Diesmal sieht es etwas anders aus, aber ich möchte trotzdem wieder vollstillen. Folgende Unsicherheiten habe ich noch:
Die Zeiten meiner Abwesenheit:
inzwischen bin ich Lehrerin im Referendariat. Ich habe auf 4 Tage verteilt 14 Unterrichsstunden, die Schule ist mit dem Auto 10 Minuten entfernt. Aber ich habe kaum Einfluss auf meinen Stundenplan, der Unterricht kann also durchaus schön verteilt zwischen 8 und 16 Uhr liegen und im schlechtesten Fall so, dass ich auch nicht zwischendurch nach Hause kann. Wie das aussieht, werde ichauch erst wissen, wenn ich nach dem Mutterschutz wieder zurück bin.

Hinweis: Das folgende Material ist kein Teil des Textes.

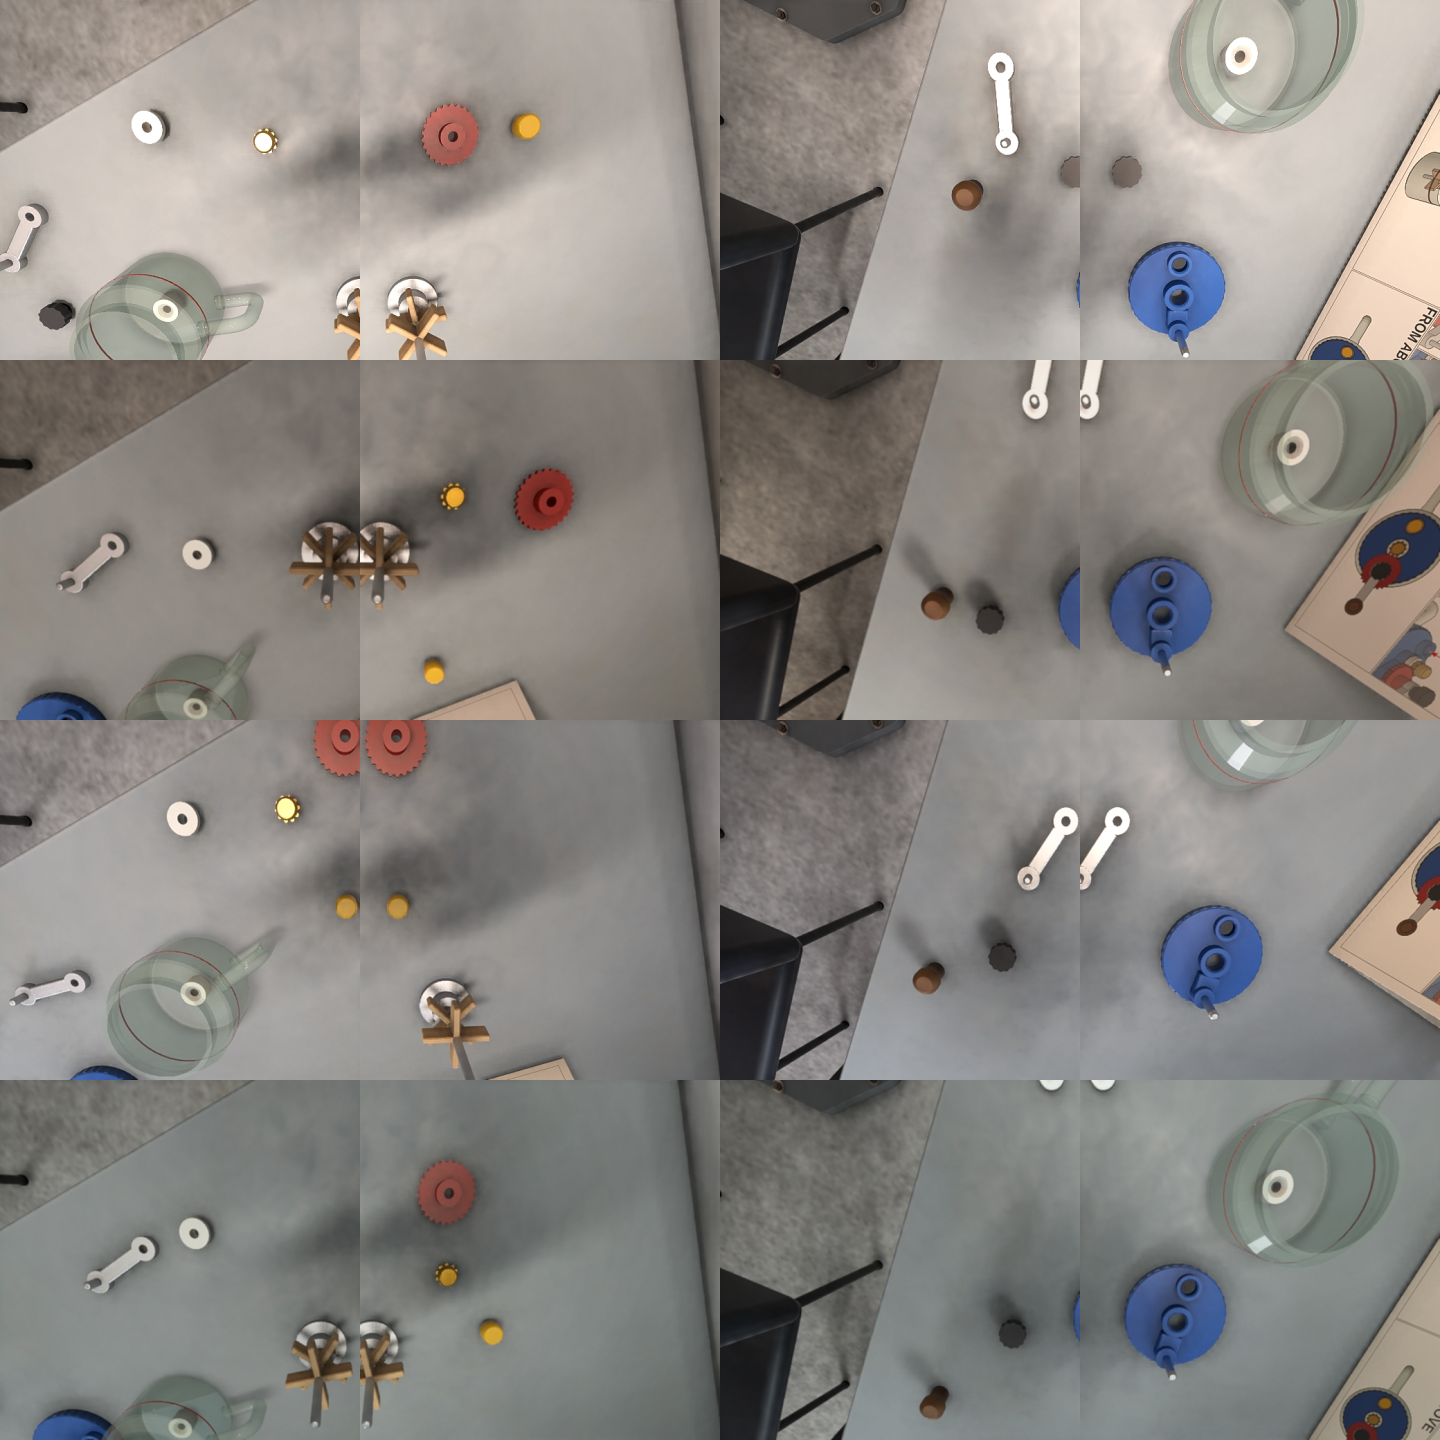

Dann habe ich noch einen langen Seminartag, da werde ich das Baby wohl mitnehmen. Und die viele Arbeitszeit zu Hause ist ja erst recht kein Problem, mein Mann ist ja zu Hause und Stillen kann ich dann ja nach Bedarf.
Das Pumpen :
Fand ich vor 7 Jahren sehr mühsam. Ich hab mit der avent recht wenig rausbekommen und brauchte immer viele Male, um die etwa 60- 70 ml für eine der drei Mahlzeiten zusammenzubekommen. Das war sehr stressig und diesmal werde ich ja viel mehr Mahlzeiten in der Woche brauchen. Wäre da eine elektrische Pumpe besser? Gibt es besonders empfehlenswerte Modelle?
Das Füttern:
Grundsätzlich fände ich eine stillfreundlichere Methode als die Flasche besser, kann mir diese Methoden allerdings nicht wirklich als Alltagspraktikabel vorstellen. Mein Mann möchte ja auch nicht nur zu Hause sitzen, sondern auch so Dinge wie Babyschwimmen machen, er muss das große Kind von der Schule abholen, möchte vielleicht zum Spielplatz gehen - als Stillmama alles unkompliziert, aber er raucht dann ja auch gut transportables Equipment. Wie kann man das am besten lösen ?
Die Stillpausen :
ich weiß, dass mir stillpausen zustehen, allerdings kann ich mir nicht gut vorstellen, wie sich das in der Schule umsetzen lässt. Mehr Freistunden im Stundenplan verlängern ja wieder meine Abwesenheit, Raum zum Abpumpen wird es dort nicht geben und ich müsste das ganze Pumpzeug mitschleppen und lagern. Kind vorbeibringen wird auch nicht so gut klappen, mein Mann hat dann kein Auto und ja auch noch das andere Kind zu betreuen.
Schnuller :
hat mein Sohn nie so sonderlich viel gebraucht, müsste das Baby nicht betreut werden, würde ich wohl keinen anbieten, aber macht es das nicht evtl. für meinen Mann einfacher, wenn er einen Schnuller anbieten kann?
Gibt es hier überhaupt Mamas, die so früh wieder gearbeitet haben, vielleicht sogar an der Schule? Wie habt ihr all das organisiert?